Recovered patient’s knee (left) outfitted with radio telemetric receiver that records data from computer chip implanted during surgery on replacement knee. Patient is tracked while skiing (right) to measure stresses on the knee joint; this data provides input for computer models used for simulations.
Select figure to enlarge.

Even before Tiger Woods withdrew from the 2008 golf season after hobbling to a win at the U.S. Open, certain researchers into biomechanics were concerned about the health of his left knee.

Woods's injury occurred around the same time that the Orthopedic Research Laboratories at the Shiley Center for Orthopaedic Research & Education (SCORE) at Scripps Clinic in California published a study of knee replacement patients who had tiny computer chip implants added at the time of surgery. The chips sent radio telemetric data to receivers that recorded the stresses on the knee joint during various activities. “Out on the golf course, the force we measured in our patients — who were nowhere close to Tiger's skill level — was four-and-a-half times their body weight on the leading knee when they were hitting a drive,” says the laboratory director, Darryl D'Lima, laboratory director.

“People think jogging or climbing stairs is harder — but the twisting in golf is much tougher on the knee. Given the speed and dynamics of Woods' swing, his injury came as no surprise to us.” The researchers are now monitoring the same implant patients as they ski. “It is our goal to study the effects of a whole range of movements on knee health,” says D'Lima.

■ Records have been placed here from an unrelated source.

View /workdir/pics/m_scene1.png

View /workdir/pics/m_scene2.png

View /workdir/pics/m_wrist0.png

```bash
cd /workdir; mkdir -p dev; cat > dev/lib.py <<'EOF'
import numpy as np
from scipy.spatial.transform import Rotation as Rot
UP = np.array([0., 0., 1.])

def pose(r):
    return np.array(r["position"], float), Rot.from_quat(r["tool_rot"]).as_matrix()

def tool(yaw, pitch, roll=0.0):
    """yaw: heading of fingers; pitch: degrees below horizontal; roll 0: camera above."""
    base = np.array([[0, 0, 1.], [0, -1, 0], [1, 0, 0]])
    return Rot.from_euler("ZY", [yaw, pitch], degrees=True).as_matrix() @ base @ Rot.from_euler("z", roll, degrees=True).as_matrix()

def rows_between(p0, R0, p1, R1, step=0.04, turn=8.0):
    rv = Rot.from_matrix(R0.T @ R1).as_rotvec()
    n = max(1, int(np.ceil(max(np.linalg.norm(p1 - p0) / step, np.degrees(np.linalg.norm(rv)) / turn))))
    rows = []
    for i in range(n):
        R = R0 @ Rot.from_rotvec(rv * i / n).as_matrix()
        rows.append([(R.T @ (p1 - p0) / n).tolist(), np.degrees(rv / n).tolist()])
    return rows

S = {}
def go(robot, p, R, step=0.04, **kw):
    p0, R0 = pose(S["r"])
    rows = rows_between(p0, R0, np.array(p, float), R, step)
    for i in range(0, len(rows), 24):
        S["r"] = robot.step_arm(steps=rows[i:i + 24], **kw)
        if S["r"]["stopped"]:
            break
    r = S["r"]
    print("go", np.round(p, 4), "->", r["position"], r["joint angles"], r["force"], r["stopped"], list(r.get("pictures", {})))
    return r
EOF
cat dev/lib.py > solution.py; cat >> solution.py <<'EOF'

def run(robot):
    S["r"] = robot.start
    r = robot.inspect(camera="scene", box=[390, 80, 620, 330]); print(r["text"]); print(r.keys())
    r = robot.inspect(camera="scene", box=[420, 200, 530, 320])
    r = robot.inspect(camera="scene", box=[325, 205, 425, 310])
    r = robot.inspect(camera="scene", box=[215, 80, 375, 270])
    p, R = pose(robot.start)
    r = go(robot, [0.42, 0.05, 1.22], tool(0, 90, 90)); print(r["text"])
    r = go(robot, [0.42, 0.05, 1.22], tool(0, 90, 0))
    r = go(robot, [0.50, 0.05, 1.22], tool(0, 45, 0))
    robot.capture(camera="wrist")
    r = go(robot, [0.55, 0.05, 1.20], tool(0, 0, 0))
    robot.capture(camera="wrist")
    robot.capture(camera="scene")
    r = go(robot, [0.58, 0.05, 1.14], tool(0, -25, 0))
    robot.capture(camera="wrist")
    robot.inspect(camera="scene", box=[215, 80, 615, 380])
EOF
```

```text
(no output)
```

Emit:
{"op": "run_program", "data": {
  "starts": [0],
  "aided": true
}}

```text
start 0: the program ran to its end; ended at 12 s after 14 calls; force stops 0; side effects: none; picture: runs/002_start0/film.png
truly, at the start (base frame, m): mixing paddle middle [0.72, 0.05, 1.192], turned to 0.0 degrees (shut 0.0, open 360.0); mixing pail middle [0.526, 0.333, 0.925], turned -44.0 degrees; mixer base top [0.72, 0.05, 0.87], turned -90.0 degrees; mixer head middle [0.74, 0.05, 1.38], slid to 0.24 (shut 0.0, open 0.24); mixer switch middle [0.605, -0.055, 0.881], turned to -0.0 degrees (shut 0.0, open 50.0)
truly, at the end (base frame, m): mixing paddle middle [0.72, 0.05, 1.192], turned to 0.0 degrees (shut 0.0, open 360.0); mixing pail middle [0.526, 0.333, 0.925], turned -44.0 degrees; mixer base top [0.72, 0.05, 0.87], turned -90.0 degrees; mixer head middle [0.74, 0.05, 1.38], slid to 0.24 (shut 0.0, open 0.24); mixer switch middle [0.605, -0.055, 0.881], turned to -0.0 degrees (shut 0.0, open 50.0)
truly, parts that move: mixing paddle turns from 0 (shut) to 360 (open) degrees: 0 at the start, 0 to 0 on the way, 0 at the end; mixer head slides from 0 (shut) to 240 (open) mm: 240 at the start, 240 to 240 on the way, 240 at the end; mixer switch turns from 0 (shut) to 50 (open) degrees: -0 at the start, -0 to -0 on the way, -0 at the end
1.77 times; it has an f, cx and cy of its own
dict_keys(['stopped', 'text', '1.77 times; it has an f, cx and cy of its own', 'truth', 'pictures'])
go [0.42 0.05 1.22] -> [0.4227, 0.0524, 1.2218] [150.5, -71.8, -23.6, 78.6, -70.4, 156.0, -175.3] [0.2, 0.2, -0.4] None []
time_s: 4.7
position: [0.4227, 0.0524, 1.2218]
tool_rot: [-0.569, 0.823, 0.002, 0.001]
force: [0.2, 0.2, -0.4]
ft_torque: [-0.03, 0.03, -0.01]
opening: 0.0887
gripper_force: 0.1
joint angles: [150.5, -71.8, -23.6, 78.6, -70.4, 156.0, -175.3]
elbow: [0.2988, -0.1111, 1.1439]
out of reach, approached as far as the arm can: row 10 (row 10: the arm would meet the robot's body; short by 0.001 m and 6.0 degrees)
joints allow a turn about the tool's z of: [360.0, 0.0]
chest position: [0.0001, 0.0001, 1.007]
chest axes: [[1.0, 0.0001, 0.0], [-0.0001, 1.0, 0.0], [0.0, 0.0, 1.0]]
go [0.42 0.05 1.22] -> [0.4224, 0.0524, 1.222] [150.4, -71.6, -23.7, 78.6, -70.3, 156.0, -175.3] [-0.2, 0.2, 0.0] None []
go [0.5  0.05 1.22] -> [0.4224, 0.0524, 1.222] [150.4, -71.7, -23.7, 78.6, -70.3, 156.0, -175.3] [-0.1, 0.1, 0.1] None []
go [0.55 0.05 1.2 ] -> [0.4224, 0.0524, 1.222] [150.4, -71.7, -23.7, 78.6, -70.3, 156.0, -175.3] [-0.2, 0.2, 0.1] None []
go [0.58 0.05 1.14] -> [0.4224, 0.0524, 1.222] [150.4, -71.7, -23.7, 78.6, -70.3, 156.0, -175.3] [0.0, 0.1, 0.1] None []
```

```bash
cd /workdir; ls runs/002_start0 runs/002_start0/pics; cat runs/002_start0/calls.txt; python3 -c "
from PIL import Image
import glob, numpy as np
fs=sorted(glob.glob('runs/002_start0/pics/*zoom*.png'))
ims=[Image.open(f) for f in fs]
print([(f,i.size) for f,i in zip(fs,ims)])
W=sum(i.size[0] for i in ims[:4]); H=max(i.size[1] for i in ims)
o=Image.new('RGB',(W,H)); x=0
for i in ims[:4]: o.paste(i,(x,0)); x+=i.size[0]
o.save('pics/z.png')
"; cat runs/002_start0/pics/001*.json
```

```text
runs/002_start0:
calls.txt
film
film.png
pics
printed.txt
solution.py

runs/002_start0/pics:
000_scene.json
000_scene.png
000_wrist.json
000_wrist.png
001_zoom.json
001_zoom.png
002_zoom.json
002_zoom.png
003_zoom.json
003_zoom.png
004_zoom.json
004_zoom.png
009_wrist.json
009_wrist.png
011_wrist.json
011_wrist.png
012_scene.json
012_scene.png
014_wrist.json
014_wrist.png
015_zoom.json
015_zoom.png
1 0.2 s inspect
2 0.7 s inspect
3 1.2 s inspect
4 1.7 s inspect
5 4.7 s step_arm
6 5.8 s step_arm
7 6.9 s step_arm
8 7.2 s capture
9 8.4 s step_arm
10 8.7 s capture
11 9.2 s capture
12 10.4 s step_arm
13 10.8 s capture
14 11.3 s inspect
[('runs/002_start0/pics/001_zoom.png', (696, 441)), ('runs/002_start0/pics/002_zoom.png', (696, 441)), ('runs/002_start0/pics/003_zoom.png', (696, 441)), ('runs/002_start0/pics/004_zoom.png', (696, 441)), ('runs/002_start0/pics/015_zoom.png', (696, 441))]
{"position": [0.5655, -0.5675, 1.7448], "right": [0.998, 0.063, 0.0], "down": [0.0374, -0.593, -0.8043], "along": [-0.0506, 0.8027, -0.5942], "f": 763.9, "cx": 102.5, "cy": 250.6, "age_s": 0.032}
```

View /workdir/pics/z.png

Knees are the body's Achilles heels

Even if you've never played any sport, or felt a single twinge of pain, your knees are at risk. “Mother Nature designed the human knee to last about 30 years,” points out D'Lima. “But the human lifespan has expanded much further than that, and evolution hasn't caught up.”

Tiger Woods's knee injury (reportedly to the anterior cruciate ligament, or ACL, which stabilizes the inside of the knee joint) responded positively to microsurgery and physical therapy. But many people do not fare so well if they sustain damage to a critical cartilage deeper inside the knee: the meniscus. And it doesn't have to be the result of a sports injury; it can just be the effects of time. In your 30s you may not have any symptoms, since the cartilage that lines and insulates your knee joints has no nerves, but degeneration has already begun. “It's like the rubber soles of your favorite shoes,” says D'Lima. “It doesn't affect you as they slowly wear down — you only notice when your feet suddenly start slipping.”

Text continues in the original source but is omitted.